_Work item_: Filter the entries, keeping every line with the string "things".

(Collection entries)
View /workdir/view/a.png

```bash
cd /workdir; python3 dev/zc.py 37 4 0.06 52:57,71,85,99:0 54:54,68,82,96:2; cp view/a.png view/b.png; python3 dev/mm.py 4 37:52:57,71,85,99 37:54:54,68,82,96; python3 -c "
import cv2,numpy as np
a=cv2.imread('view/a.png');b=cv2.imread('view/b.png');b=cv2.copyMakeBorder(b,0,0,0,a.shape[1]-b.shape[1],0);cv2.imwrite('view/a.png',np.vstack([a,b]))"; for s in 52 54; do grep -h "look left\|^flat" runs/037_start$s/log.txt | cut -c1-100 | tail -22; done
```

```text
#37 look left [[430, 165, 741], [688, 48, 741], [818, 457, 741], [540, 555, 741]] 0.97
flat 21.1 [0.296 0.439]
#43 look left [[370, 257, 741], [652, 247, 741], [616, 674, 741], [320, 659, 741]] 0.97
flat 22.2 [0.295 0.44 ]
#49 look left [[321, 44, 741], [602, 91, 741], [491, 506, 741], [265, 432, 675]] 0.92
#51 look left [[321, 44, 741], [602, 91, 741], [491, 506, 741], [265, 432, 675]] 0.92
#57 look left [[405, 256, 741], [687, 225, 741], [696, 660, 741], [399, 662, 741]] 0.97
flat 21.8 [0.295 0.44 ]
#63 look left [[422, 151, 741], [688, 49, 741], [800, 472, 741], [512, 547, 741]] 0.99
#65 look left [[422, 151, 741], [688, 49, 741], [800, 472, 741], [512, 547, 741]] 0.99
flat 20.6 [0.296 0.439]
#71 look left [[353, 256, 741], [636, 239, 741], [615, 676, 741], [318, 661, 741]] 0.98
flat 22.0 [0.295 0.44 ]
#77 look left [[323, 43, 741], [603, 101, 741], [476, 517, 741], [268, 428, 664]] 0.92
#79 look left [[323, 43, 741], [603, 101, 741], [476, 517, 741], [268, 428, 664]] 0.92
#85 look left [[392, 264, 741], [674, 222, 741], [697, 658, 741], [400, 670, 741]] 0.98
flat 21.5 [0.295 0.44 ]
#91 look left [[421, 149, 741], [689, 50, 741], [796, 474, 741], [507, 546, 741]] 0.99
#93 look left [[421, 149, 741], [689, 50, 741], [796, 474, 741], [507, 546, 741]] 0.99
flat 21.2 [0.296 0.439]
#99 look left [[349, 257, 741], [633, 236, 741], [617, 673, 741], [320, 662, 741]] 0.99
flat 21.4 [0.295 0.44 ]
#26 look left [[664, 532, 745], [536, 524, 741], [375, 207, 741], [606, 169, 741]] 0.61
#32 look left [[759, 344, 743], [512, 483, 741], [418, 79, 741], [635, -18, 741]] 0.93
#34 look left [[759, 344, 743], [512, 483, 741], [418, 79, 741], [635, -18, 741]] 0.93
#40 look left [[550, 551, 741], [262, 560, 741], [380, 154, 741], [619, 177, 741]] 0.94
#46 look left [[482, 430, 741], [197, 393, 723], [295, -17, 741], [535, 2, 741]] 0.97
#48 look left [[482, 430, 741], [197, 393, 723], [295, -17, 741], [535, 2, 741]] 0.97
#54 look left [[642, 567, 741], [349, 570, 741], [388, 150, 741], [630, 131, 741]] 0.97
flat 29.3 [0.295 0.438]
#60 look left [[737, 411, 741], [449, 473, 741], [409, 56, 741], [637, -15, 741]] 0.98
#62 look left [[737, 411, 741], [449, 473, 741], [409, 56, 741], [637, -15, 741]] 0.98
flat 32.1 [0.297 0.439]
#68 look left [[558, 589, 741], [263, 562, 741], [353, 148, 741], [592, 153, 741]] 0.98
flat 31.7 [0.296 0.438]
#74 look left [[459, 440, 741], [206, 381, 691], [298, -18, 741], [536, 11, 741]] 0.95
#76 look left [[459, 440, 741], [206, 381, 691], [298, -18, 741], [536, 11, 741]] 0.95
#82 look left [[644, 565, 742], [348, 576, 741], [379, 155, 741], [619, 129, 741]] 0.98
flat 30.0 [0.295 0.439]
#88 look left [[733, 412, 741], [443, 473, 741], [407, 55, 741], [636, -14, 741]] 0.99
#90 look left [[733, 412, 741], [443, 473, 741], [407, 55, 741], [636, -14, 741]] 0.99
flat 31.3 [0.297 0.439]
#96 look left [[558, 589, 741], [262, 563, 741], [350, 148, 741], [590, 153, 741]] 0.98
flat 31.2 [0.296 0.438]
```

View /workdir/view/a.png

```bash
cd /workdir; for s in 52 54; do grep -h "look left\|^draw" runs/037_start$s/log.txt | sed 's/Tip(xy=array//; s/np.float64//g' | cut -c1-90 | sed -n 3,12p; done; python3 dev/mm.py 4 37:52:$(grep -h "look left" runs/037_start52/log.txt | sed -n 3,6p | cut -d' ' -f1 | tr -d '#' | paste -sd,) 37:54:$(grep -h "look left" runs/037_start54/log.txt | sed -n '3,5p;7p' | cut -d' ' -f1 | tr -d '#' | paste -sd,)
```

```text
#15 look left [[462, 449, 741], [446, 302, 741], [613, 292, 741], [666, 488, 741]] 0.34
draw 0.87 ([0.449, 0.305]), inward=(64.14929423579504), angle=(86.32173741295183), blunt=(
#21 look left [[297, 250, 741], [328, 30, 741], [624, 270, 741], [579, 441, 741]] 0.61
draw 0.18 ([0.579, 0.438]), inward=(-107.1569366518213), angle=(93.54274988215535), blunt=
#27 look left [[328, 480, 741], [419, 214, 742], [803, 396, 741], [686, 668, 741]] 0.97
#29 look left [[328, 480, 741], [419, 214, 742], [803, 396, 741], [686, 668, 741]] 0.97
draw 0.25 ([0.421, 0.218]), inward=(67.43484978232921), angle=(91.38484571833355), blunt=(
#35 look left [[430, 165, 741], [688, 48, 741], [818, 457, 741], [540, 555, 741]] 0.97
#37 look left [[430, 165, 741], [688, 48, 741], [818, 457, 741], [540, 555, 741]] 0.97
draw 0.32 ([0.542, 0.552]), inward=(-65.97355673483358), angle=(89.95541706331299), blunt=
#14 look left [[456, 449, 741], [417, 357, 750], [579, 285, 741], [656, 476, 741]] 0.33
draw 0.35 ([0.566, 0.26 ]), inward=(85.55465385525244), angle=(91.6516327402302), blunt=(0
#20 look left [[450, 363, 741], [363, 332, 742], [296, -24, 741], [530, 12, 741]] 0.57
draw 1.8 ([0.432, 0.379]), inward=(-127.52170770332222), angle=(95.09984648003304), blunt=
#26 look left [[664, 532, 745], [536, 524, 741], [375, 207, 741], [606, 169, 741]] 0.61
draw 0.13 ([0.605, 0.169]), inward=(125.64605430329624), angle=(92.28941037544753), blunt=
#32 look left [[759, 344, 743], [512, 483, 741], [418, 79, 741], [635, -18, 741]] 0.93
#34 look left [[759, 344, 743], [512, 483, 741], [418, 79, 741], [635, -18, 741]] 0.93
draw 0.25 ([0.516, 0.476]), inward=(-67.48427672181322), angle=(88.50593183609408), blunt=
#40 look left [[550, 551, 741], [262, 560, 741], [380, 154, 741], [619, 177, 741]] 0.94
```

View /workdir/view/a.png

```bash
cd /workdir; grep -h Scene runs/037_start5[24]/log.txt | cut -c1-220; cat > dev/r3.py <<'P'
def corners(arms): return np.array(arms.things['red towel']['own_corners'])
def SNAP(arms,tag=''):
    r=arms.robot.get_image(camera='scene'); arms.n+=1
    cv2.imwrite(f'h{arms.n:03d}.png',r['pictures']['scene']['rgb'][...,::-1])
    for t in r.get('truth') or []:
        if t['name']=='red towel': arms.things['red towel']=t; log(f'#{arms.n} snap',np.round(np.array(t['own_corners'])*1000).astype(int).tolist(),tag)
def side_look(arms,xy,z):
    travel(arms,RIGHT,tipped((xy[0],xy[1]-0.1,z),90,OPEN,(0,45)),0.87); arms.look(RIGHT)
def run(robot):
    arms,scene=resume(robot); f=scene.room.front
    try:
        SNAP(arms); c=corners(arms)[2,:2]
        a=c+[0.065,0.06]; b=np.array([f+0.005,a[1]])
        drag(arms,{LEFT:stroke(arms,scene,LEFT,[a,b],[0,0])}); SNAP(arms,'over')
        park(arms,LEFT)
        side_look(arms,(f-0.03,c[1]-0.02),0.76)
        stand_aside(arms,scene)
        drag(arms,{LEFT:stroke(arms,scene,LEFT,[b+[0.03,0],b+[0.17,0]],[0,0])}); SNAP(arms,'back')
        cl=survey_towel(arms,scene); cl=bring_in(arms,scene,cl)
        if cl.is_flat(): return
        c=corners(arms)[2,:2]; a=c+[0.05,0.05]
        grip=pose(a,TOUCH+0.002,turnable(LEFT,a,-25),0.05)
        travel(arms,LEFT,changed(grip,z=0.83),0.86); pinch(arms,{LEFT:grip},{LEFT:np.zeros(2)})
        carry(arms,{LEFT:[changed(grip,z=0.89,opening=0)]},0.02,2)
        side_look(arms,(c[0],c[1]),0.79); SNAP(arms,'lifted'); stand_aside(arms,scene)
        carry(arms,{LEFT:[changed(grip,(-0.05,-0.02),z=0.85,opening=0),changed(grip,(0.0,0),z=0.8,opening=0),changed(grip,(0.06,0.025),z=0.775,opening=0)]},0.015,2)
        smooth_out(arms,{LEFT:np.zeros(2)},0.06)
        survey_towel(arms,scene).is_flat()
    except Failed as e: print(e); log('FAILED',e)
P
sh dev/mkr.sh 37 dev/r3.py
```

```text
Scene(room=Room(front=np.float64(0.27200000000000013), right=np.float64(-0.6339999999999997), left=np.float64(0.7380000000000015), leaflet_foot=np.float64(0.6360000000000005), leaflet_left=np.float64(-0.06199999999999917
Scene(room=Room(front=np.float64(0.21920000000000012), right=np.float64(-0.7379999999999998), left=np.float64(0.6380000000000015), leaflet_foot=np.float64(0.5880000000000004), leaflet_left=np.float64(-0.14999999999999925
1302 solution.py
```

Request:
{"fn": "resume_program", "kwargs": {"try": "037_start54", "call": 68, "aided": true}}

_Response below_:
def corners(arms): return np.array(arms.things['red towel']['own_corners'])
        if t['name']=='red towel': arms.things['red towel']=t; log(f'#{arms.n} snap',np.round(np.array(t['own_corners'])*1000).astype(int).tolist(),tag)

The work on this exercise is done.